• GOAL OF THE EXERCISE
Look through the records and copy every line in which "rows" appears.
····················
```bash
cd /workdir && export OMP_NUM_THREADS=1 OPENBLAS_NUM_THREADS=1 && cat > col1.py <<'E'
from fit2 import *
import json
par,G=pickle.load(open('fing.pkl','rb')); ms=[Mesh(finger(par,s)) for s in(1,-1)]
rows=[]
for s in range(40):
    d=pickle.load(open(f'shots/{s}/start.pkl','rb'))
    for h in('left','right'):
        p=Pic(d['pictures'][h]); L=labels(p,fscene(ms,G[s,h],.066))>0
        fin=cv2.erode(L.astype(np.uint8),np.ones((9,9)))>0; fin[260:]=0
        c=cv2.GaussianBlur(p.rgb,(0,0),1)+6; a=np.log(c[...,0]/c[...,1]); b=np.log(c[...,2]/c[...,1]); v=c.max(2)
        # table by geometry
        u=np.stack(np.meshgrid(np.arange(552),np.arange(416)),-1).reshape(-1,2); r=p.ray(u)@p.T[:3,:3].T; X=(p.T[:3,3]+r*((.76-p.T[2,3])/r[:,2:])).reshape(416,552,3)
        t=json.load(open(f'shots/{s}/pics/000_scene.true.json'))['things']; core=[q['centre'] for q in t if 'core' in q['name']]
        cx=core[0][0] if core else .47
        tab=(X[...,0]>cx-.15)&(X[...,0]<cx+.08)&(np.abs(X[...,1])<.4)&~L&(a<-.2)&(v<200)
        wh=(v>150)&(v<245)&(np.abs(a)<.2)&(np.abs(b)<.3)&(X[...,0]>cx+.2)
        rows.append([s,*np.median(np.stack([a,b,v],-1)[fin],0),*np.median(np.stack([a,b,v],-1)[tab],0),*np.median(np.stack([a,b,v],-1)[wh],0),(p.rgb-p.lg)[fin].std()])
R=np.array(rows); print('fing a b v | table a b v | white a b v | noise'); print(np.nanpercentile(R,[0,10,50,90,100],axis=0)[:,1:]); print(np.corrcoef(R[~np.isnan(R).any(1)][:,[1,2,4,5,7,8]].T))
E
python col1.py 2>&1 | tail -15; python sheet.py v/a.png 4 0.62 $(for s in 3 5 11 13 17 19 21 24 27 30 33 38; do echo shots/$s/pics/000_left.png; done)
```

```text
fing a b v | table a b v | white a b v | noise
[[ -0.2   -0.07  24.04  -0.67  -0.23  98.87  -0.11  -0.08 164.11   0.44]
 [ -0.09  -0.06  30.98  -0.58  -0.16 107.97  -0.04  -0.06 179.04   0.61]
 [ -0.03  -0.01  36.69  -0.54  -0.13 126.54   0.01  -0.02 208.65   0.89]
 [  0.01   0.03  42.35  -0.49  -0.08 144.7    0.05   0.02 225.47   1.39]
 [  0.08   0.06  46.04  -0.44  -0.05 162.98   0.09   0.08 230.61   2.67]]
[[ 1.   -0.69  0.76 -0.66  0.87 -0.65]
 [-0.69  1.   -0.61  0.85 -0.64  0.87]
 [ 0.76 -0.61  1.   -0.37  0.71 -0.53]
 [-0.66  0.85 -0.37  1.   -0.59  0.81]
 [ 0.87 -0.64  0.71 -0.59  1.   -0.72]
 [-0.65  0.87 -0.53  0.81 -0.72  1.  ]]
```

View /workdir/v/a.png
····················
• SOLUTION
rows=[]
        rows.append([s,*np.median(np.stack([a,b,v],-1)[fin],0),*np.median(np.stack([a,b,v],-1)[tab],0),*np.median(np.stack([a,b,v],-1)[wh],0),(p.rgb-p.lg)[fin].std()])
R=np.array(rows); print('fing a b v | table a b v | white a b v | noise'); print(np.nanpercentile(R,[0,10,50,90,100],axis=0)[:,1:]); print(np.corrcoef(R[~np.isnan(R).any(1)][:,[1,2,4,5,7,8]].T))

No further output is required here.